È quando la polvere si posa che Aiolia sgrana gli occhi. Mai avrebbe immaginato di sentire un simile ordine. Ma poi ricorda che questa è una notte pazzesca, dove il sotto ed il sopra hanno ben pensato di rovesciarsi. Per divertimento. Per ammazzare il tempo e la noia. Per ammazzare loro.
Athena ha una spiccata predilezione al perdono. Alla benevolenza. Alla pietà. E Aiolia sa che se Saga è morto non è stato perché lui, o un altro dei suoi compagni, gli ha messo le mani addosso, no; è stato perché Saga s’è ucciso. Con le sue stesse mani. Perché non poteva sopportare il perdono terribile di Athena. Per ubrys è morto Saga. Perché era un uomo.
E se c’è una cosa che il Leone ha imparato, in questa vita, è che l’amore e la misericordia divina travalicano la concezione umana e i suoi limiti. Sorpassandoli. Colmandoli. Contraddicendoli.
Dove Aiolia – ma anche Milo, perché Mu sfugge alla sua comprensione più del solito, stanotte – vede che non c’è più spazio per l’amore, la misericordia e la comprensione, perché è stato versato del sangue – il sangue di Shaka – Athena, invece, sa – vede – che c’è ancora speranza. C’è sempre speranza.
I comandamenti, le regole, i precetti morali sono questioni che riguardano gli uomini. Che gli dei han dato loro per regolamentarne l’esistenza. La convivenza tra simili. La moralità di un uomo non è quella di un dio. Che guarda alla creatura e al creato come farebbe un padre severo, o una madre comprensiva. Che è – e che deve essere – superiore alle questioni terrene. Che variano al variare dei tempi, mentre il dio, e la sua morale, sono fuori dal tempo. Essi esistono. Di per sé. Uguali, eterni ed immutabili. Nei secoli dei secoli, amen.

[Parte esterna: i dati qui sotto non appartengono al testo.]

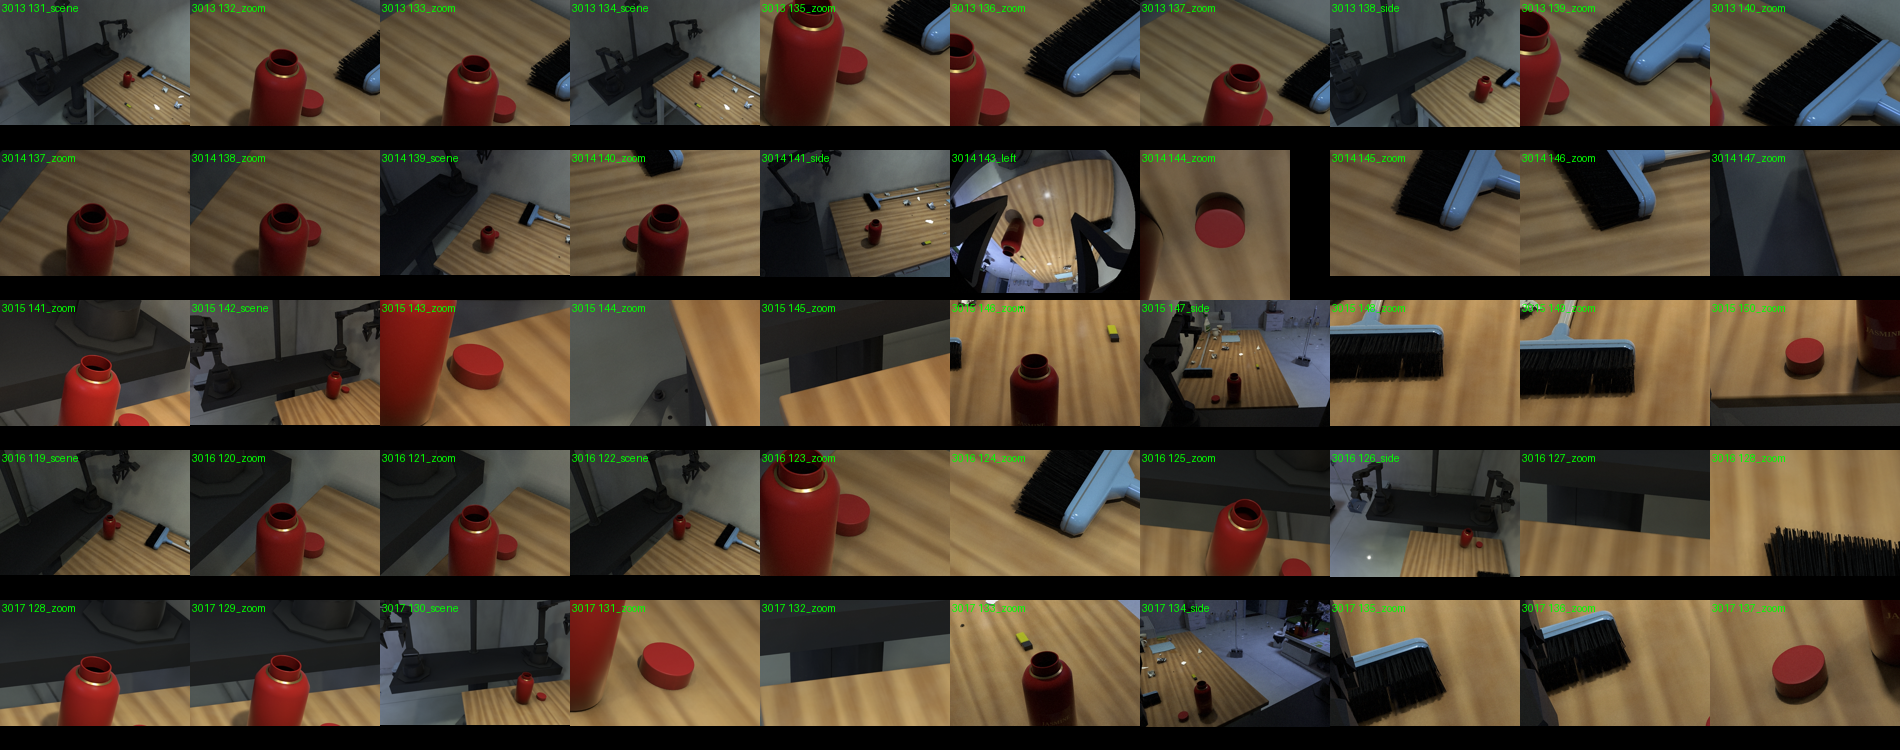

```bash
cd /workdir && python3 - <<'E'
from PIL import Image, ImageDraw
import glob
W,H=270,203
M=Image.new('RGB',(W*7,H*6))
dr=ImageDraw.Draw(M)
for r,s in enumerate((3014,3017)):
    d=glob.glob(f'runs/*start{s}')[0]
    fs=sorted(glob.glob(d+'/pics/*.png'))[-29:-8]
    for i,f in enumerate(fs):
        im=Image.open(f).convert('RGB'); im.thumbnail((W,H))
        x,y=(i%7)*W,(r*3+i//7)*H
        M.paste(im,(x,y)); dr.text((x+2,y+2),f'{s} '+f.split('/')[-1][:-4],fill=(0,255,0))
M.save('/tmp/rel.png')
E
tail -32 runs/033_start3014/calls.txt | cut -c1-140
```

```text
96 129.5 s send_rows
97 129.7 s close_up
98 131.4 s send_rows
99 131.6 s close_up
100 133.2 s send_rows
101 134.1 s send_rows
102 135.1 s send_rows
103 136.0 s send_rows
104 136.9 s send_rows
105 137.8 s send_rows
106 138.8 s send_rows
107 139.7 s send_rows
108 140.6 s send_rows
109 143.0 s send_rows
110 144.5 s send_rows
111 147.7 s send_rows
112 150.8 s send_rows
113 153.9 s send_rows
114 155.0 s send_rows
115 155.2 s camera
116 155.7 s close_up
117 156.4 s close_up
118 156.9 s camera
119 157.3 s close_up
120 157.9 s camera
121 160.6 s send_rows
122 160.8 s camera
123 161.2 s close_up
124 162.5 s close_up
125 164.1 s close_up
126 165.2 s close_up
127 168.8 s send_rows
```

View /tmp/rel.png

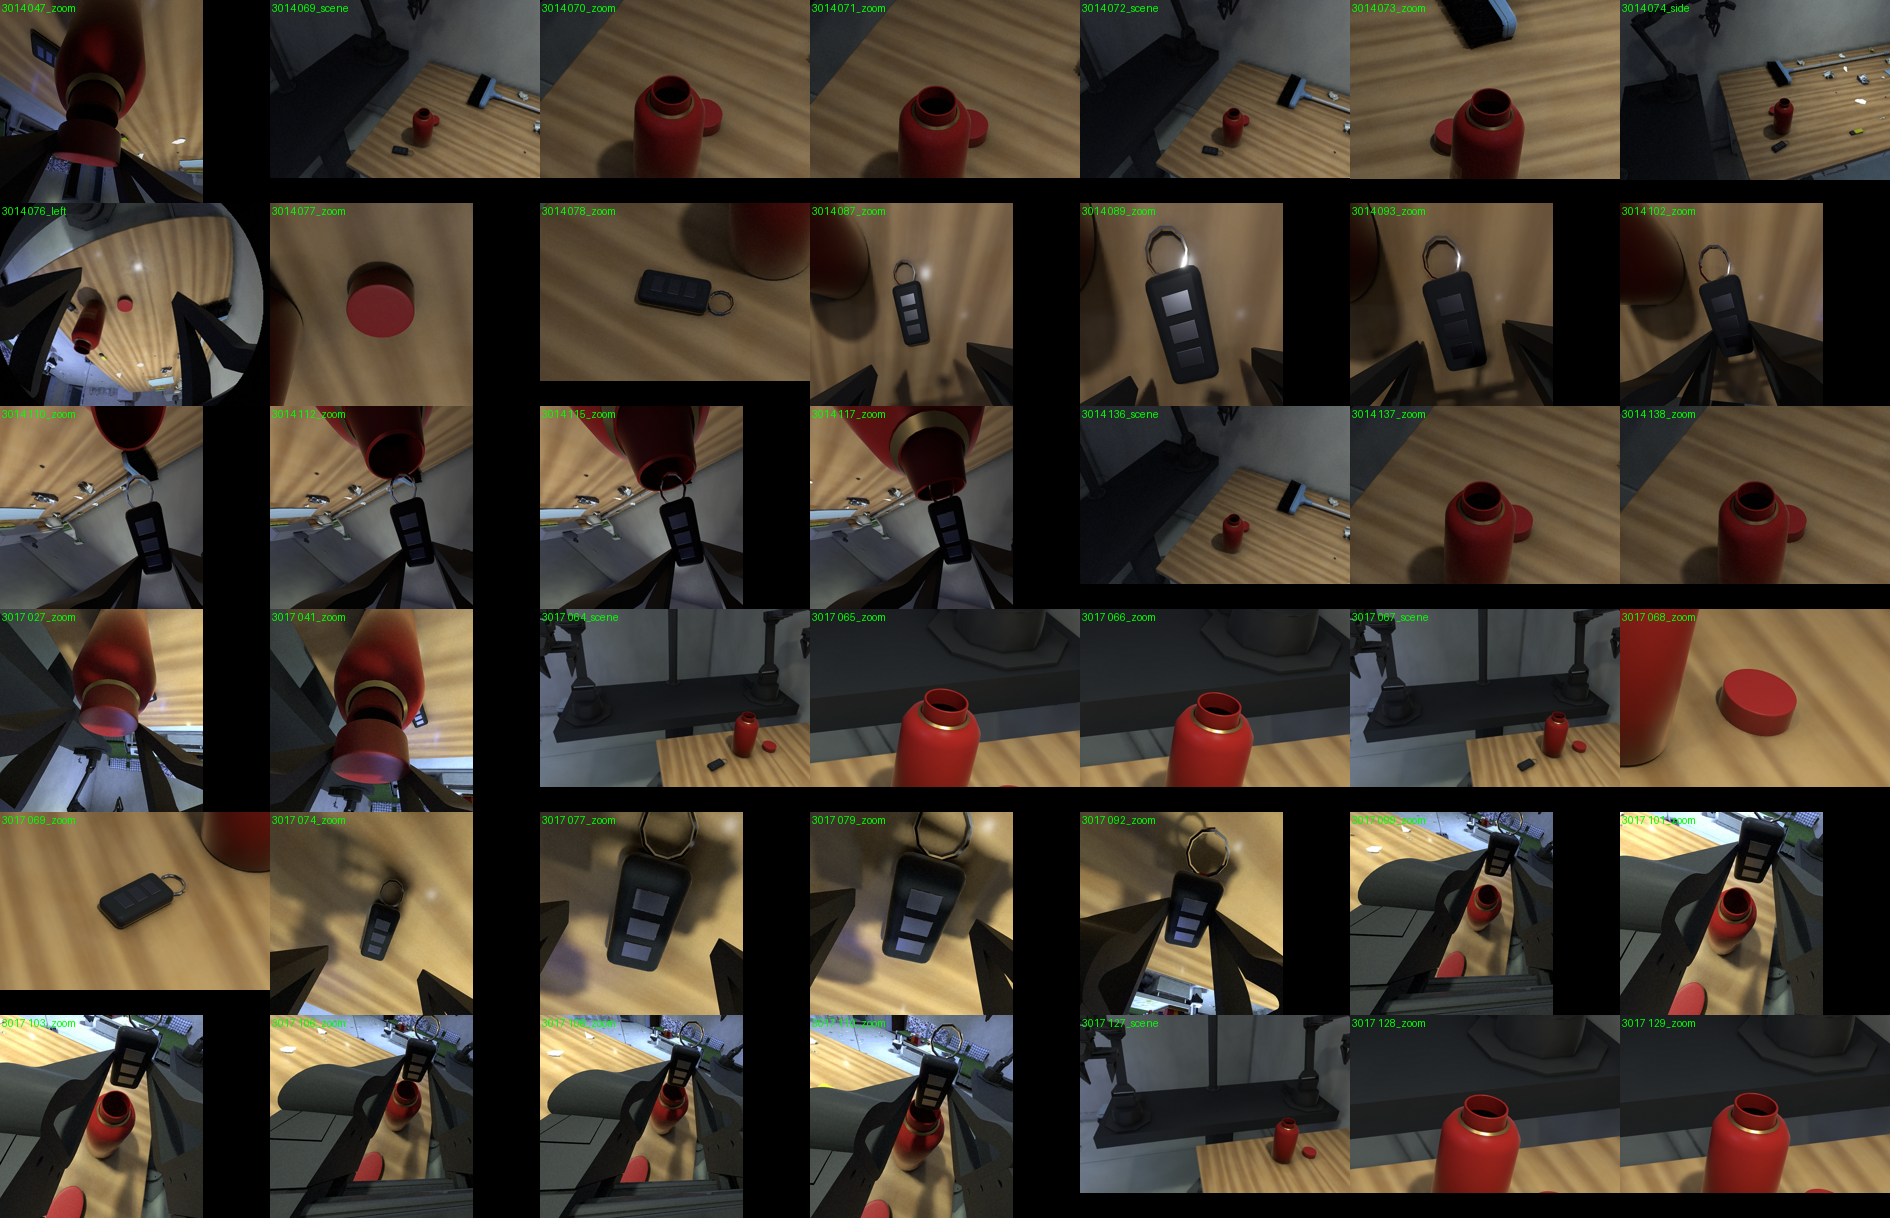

Così, quando la voce di Athena esplode nelle loro menti – col profumo dei fiori di campo e la lucente fierezza di un raggio di sole – Aiolia trasale. E mentre percepisce la tracotanza di Milo nell’alzare la voce per chiedere conto e ragione di ciò che Athena ha ordinato loro, lui sa già che lo faranno. Raccoglieranno quell’immondizia da terra e la porteranno ad Athena. Perché nella sua voce, oltre ai fiori di campo e alla luce del sole, c’è la premura e l’impazienza di chi ha gettato via qualcosa di molto, molto prezioso assieme all’immondizia. Qualcosa che lui non può, che lui non riesce a vedere. Perché dove Athena scorge tre vite umane – la cui fiamma s’è spenta tanto, troppo tempo fa – lui vede solo del marciume.
 
 
Il cofanetto è di ebano. Forse. Per quel che lui ne può sapere potrebbe trattarsi anche di palissandro. O di qualche altro materiale ancora.
Il cofanetto è di legno scuro, con intarsi di pregevole fattura. I rinforzi sono lamine d’oro, così come dorata è la serratura. Che sta lì per bellezza, oramai. Saga la fece saltare anni fa, scardinandola durante quella notte disgraziata, e nessuno si è mai preso la briga di farla riparare. Chissà poi perché.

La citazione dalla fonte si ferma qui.